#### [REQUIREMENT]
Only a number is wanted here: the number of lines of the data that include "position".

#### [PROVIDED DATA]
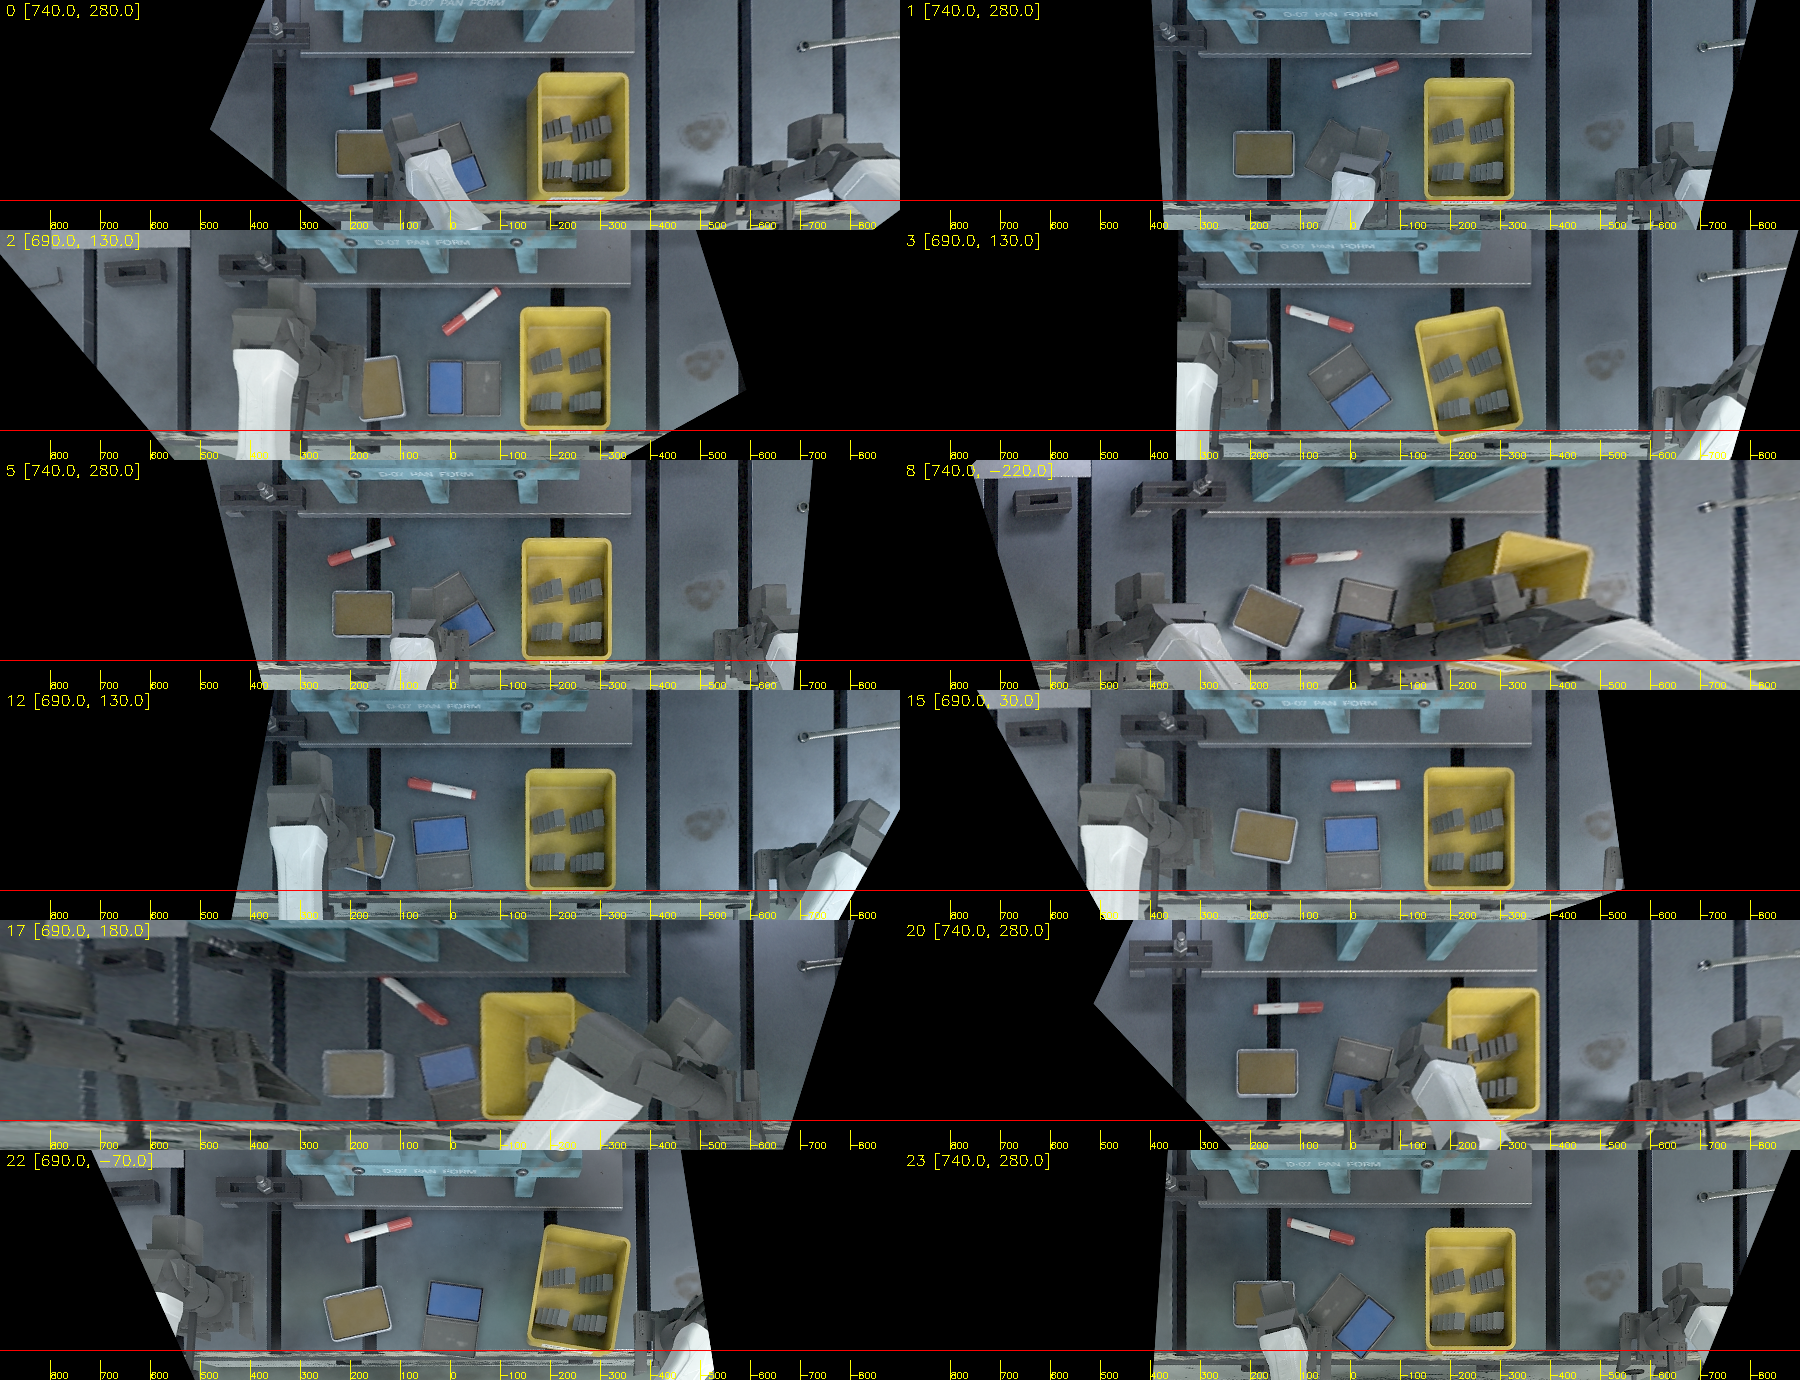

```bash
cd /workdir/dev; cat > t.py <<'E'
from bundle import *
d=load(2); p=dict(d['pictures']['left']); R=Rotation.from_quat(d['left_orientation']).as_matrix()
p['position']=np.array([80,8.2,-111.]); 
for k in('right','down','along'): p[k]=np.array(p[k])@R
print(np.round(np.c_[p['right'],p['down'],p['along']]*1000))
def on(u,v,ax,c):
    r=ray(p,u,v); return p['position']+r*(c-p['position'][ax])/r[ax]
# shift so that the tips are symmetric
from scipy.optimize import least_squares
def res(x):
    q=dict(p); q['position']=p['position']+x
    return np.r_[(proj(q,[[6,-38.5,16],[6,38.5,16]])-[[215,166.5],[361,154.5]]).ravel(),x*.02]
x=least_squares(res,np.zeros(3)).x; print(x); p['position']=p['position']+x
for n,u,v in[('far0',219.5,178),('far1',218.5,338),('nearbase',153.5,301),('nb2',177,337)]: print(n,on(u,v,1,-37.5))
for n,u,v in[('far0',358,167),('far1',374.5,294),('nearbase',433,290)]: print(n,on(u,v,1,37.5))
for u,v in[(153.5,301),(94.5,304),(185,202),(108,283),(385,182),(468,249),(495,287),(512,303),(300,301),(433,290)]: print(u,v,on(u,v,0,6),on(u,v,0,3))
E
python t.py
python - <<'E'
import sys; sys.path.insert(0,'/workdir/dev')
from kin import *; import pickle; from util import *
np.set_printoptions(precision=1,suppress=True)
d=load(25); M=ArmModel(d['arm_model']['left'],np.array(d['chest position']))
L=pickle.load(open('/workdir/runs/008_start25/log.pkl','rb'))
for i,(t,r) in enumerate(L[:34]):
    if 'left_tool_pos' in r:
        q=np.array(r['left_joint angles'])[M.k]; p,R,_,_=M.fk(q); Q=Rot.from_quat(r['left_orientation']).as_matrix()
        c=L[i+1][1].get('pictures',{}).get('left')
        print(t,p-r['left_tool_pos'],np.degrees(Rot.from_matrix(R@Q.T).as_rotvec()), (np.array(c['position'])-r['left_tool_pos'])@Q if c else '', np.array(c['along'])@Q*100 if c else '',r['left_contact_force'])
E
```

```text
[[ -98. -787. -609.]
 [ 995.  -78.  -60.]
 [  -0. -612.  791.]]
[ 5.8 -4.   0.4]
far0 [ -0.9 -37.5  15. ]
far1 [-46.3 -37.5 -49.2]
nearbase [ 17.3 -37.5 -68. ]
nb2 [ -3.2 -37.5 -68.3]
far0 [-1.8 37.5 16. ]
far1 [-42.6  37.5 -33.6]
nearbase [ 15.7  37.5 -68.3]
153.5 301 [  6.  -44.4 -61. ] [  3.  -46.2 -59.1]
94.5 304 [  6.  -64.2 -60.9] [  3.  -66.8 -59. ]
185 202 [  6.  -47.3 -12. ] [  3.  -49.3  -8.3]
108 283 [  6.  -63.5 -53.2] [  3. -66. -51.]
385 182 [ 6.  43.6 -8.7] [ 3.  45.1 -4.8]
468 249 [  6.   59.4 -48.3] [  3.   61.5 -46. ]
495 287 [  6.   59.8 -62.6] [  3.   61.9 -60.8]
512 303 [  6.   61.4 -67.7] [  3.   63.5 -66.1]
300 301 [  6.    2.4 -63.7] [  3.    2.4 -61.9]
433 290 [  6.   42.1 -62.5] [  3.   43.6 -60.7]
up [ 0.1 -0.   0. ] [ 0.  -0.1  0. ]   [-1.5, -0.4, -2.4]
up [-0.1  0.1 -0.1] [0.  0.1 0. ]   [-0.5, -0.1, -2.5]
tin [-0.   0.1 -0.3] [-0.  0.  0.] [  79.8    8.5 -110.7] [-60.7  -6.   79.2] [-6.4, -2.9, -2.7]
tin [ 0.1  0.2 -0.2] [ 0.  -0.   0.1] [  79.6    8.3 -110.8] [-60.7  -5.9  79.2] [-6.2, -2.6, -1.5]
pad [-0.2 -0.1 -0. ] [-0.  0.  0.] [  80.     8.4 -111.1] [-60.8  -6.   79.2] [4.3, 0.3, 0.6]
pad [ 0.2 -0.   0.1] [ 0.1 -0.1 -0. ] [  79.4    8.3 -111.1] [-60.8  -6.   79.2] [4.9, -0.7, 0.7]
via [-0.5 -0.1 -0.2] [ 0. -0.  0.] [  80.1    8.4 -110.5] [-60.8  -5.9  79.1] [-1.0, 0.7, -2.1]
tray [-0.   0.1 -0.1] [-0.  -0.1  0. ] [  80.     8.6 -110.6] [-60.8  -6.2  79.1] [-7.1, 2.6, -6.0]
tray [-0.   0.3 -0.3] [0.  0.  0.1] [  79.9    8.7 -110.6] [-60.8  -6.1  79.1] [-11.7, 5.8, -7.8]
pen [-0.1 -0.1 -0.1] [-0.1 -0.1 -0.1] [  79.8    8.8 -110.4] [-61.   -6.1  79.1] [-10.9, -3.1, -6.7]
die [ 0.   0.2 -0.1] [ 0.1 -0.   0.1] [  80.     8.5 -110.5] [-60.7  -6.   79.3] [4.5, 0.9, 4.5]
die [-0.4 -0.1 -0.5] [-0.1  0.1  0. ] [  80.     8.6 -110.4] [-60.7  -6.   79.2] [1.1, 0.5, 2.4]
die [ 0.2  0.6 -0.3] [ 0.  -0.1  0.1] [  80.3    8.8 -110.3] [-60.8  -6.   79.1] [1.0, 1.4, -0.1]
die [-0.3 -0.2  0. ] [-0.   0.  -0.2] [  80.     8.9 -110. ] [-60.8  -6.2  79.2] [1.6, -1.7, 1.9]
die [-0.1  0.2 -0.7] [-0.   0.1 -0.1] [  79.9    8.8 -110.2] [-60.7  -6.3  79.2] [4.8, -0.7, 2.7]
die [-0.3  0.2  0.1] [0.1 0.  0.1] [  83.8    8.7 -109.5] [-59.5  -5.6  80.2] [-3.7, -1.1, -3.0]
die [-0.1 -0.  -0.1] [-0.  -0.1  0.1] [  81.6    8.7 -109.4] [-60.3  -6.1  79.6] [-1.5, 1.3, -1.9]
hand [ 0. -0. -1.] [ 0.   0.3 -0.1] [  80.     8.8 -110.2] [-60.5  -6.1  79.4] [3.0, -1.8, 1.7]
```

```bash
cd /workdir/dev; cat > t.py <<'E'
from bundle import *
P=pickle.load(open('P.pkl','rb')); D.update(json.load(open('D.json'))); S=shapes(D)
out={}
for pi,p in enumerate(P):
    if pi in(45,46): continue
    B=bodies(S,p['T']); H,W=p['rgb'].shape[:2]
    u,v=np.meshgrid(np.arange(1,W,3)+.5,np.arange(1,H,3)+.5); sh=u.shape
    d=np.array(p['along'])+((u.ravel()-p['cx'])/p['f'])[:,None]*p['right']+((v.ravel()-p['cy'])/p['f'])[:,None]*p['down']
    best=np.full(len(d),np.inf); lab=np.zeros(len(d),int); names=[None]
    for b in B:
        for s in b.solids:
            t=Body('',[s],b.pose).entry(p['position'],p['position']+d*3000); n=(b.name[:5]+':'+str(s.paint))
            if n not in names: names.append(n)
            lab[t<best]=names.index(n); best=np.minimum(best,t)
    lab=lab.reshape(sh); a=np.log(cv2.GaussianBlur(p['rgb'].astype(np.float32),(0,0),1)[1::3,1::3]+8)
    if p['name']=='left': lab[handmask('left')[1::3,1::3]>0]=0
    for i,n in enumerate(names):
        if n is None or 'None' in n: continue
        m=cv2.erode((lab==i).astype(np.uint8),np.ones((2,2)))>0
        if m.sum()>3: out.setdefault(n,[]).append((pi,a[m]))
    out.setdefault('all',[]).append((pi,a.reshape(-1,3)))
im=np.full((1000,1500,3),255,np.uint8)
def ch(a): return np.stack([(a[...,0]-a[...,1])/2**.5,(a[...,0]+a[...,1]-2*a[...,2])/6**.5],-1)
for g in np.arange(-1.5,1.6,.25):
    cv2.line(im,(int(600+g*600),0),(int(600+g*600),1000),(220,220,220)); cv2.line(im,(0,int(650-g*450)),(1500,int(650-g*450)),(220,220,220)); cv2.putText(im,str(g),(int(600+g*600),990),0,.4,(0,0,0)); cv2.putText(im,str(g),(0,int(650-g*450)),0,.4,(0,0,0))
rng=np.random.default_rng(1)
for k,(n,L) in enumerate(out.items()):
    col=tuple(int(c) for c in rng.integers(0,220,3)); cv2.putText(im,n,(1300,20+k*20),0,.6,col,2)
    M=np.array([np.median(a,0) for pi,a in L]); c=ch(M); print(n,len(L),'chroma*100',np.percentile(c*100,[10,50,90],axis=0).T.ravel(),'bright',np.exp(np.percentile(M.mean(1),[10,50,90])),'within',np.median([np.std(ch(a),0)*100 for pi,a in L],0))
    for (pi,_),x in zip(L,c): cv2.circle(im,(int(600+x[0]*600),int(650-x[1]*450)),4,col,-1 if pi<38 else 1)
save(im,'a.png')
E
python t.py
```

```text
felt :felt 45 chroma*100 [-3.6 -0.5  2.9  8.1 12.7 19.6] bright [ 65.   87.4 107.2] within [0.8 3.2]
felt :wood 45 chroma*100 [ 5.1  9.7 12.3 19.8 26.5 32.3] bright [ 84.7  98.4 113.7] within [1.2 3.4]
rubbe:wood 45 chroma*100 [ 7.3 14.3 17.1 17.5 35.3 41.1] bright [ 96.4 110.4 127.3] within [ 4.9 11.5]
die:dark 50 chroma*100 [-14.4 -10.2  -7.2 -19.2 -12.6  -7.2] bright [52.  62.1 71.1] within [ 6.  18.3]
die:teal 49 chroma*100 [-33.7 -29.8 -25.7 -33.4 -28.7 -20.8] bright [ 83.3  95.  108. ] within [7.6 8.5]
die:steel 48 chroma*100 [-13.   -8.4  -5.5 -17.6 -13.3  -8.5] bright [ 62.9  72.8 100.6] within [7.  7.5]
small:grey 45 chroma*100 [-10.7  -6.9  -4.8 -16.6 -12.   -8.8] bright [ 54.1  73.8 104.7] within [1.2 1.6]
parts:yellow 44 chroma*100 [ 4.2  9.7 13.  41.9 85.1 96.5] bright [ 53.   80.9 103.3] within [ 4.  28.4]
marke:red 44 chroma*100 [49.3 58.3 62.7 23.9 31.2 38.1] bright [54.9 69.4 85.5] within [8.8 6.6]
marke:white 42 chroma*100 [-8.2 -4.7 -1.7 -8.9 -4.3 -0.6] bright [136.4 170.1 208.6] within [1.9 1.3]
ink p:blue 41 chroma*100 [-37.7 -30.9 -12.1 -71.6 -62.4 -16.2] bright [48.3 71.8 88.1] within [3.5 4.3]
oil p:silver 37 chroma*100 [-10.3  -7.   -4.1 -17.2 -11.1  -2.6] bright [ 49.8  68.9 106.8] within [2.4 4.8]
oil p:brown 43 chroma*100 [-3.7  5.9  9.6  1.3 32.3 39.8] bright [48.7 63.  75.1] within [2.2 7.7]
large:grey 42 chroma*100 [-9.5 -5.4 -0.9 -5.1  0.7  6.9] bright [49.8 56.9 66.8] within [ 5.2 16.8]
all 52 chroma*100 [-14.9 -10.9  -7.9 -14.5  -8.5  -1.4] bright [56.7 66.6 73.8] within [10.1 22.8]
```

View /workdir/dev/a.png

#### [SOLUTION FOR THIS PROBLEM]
7